Minneapolis-based U.S. Bancorp last week said it plans to buy MUFG Union Bank’s core retail-banking operations, boosting its presence on the West Coast. Another major regional, Citizens Financial Group Inc., said in July that it plans to buy Investors Bancorp Inc. Investors Bank had shelved merger talks with another bank when the pandemic hit in 2020, according to regulatory filings.

The Federal Reserve cut interest rates to near zero when the pandemic hit, and low rates have made it more difficult for banks to profit from their bread-and-butter business of lending. The average net interest margin, a measure of lending profitability, reached a record low of 2.5% in the second quarter, according to the Federal Deposit Insurance Corp.
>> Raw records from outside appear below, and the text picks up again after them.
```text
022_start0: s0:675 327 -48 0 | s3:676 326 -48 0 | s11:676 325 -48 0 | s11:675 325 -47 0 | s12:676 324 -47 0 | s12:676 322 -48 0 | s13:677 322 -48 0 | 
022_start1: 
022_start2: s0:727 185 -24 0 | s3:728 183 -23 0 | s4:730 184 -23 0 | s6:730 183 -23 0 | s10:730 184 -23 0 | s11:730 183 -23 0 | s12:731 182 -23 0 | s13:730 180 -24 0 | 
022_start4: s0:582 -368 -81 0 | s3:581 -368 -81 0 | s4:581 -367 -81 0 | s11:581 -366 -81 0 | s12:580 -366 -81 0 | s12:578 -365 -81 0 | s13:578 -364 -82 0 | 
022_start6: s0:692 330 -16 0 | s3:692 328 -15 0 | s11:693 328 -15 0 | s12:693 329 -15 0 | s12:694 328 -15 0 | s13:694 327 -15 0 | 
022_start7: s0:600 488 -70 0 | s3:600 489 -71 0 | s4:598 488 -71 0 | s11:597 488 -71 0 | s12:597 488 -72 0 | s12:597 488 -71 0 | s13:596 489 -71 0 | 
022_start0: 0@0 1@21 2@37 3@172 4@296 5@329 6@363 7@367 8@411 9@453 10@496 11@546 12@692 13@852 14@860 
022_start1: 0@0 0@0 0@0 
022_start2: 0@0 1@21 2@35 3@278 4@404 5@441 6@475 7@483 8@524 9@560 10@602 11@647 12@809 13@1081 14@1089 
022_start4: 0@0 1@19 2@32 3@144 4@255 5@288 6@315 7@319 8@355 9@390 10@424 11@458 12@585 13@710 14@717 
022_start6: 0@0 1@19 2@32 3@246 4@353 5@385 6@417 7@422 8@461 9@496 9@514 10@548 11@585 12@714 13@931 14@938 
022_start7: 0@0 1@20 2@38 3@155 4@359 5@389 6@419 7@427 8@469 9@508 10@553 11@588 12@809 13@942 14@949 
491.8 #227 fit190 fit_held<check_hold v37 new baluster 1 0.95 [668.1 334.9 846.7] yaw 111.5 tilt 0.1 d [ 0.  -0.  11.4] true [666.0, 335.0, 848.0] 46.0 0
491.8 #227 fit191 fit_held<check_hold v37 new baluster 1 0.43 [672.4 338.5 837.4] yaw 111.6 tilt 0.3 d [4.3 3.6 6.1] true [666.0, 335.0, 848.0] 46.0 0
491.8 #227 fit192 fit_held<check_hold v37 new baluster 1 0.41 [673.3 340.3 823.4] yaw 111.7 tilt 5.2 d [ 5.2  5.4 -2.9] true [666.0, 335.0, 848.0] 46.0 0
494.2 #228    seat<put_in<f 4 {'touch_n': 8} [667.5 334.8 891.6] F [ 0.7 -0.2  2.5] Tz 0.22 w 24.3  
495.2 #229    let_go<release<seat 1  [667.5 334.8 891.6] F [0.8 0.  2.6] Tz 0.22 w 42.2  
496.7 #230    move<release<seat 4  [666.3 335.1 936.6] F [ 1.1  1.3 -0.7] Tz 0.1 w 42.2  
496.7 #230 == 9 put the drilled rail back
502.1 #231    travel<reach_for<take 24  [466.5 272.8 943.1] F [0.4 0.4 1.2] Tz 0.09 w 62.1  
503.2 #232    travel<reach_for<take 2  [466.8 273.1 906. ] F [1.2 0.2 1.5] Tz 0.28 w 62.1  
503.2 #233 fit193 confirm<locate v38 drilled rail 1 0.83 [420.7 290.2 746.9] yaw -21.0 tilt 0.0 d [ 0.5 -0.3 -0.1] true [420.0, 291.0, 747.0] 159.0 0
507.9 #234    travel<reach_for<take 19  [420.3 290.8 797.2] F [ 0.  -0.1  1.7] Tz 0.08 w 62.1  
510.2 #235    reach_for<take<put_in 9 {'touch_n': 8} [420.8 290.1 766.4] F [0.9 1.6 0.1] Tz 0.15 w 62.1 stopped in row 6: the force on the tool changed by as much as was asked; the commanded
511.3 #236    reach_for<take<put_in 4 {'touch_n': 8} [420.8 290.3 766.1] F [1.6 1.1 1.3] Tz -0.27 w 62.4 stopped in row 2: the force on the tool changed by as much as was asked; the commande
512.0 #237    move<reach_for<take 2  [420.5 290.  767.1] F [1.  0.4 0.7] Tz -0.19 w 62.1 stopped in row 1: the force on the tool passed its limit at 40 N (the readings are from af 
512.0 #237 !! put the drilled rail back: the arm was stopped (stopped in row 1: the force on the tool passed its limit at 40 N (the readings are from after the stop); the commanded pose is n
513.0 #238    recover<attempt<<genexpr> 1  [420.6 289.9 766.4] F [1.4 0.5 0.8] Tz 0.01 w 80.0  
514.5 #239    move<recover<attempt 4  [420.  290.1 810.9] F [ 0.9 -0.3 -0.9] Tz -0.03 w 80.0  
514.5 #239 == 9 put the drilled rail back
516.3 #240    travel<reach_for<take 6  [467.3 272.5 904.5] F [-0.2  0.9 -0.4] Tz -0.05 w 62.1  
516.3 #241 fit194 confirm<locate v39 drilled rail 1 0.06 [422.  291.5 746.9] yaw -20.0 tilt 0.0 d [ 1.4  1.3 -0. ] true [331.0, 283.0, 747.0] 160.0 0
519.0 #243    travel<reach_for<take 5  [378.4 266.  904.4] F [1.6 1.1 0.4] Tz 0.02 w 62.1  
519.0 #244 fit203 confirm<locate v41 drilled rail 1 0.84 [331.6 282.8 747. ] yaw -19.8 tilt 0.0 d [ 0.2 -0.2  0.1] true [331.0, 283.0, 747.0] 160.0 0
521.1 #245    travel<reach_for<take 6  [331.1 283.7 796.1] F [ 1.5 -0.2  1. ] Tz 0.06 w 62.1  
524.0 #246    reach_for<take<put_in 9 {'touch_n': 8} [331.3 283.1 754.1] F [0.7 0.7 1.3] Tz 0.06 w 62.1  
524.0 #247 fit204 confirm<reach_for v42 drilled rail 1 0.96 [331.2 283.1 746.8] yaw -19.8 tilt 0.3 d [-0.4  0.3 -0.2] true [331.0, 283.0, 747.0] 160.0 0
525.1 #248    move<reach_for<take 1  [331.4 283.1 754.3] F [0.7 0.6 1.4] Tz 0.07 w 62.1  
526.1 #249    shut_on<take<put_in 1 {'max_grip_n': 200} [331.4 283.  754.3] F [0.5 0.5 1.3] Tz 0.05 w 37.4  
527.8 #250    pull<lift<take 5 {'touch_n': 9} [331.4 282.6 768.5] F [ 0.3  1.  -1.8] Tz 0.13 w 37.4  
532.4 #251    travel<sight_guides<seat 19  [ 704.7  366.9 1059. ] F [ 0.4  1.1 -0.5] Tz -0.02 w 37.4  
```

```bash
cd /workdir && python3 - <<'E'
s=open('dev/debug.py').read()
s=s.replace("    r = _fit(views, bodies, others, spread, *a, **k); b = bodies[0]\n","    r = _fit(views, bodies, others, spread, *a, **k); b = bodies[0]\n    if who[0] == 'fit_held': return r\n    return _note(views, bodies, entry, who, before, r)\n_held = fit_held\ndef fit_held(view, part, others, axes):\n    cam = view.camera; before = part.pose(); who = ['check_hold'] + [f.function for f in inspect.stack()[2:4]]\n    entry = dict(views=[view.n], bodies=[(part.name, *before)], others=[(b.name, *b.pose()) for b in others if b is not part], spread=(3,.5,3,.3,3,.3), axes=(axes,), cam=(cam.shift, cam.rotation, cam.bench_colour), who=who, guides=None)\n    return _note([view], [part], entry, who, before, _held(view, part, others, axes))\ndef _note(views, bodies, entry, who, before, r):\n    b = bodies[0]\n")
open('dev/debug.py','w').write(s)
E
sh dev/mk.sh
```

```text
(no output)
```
Columbia Banking plans to buy the smaller Bank of Commerce, which had been considering different options to overcome ever-narrowing industry margins.

Photo: CHONA KASINGER for The Wall Street Journal

Smaller banks have also struggled to compete with the high-end digital offerings and technology of the megabanks.

Sacramento, Calif.-based Bank of Commerce Holdings began courting potential merger partners in the spring of 2021. The board and management of the $1.9-billion-assets bank had for years considered different options to overcome ever-narrowing industry margins, including being acquired by a larger bank, CEO Randy Eslick said. It took less than three months to iron out a deal with $18 billion Columbia Banking System Inc. of Tacoma, Wash.

The deal was announced in June, and the combined bank will have the resources to invest in technology and other areas—trust departments, wealth management, specialty lending—that the smaller Bank of Commerce wouldn’t have been able to fund on its own.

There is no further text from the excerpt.